Ovarian cancer has a survival rate of more than 90%—but only if caught early. It remains challenging to detect due to its vague symptoms and the lack of noninvasive screening options. Most cases are diagnosed only after the cancer has grown or spread, when the chances of survival drop precipitously.

Now, a multisite study led by Cedars-Sinai investigators Simon Gayther, PhD, and Kate Lawrenson, PhD, has identified 34 genes related to increased risk of the disease. Their findings may not only help warn women in jeopardy of ovarian cancer but also pave the way for therapies targeting the guilty genes.

The team’s work builds on previous research by the Ovarian Cancer Association Consortium comparing the genetic profiles of nearly 25,000 ovarian cancer patients to 45,000 healthy women. They found more than 30 regions in the genome associated with the disease.

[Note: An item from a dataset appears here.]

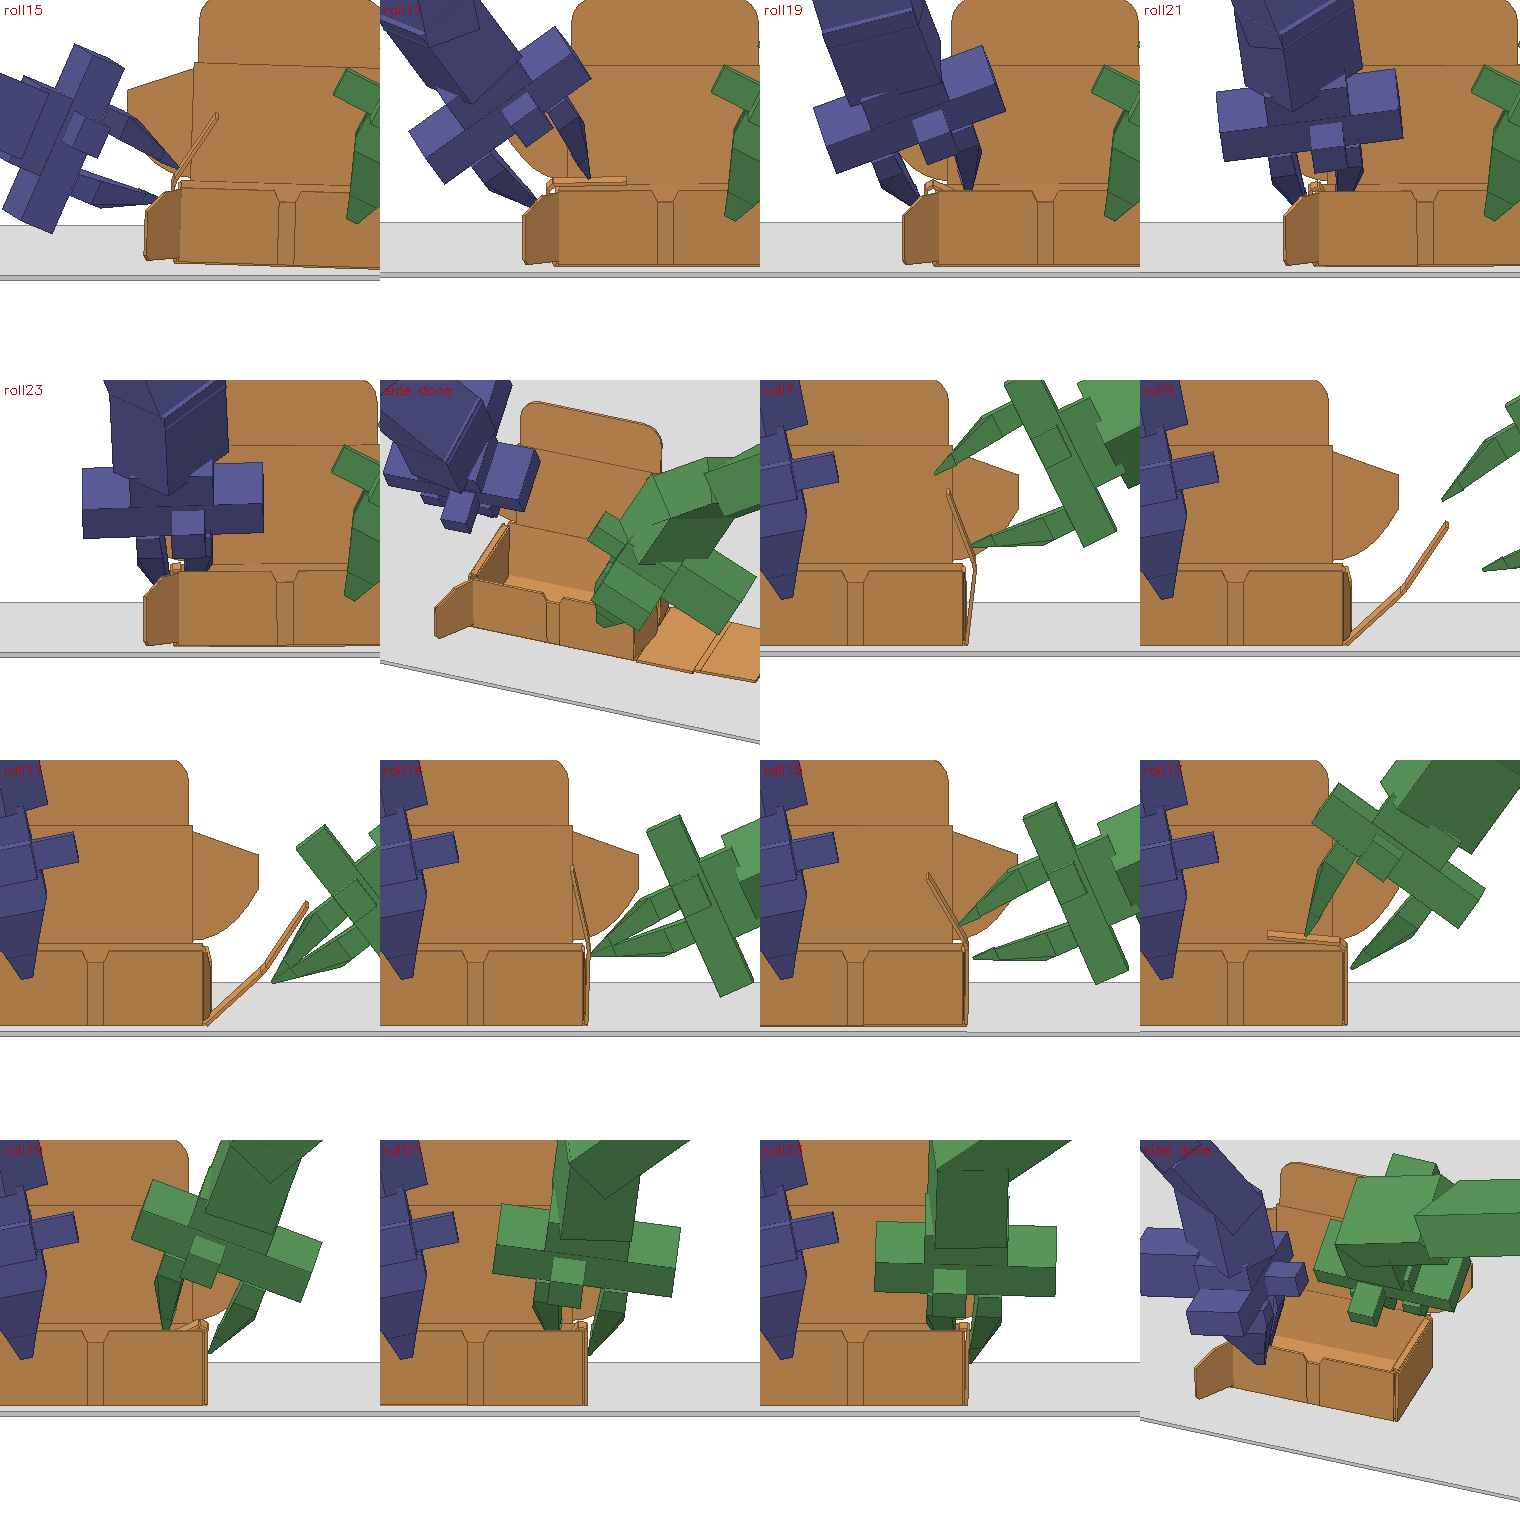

To pinpoint exact genetic culprits in these regions, the study elucidated the significance of risk factors and DNA and abnormal expression of genes in ovarian and other tissues. This process was complicated by the fact that thousands of possible gene targets exist that can be affected by numerous mechanisms. “Putting the pieces together is a huge computational and statistical effort,” notes Gayther, co-director of the Applied Genomics, Computation and Translational Core and the Barth Family Chair in Cancer Genetics in honor of Beth Y. Karlan, MD.

“This study also shows how critical it is to study specific cells from which ovarian cancers arise,” says Lawrenson, assistant professor of Obstetrics and Gynecology. 

Researchers hope the findings will eventually help identify ways to prevent ovarian cancer from progressing to late, lethal stages.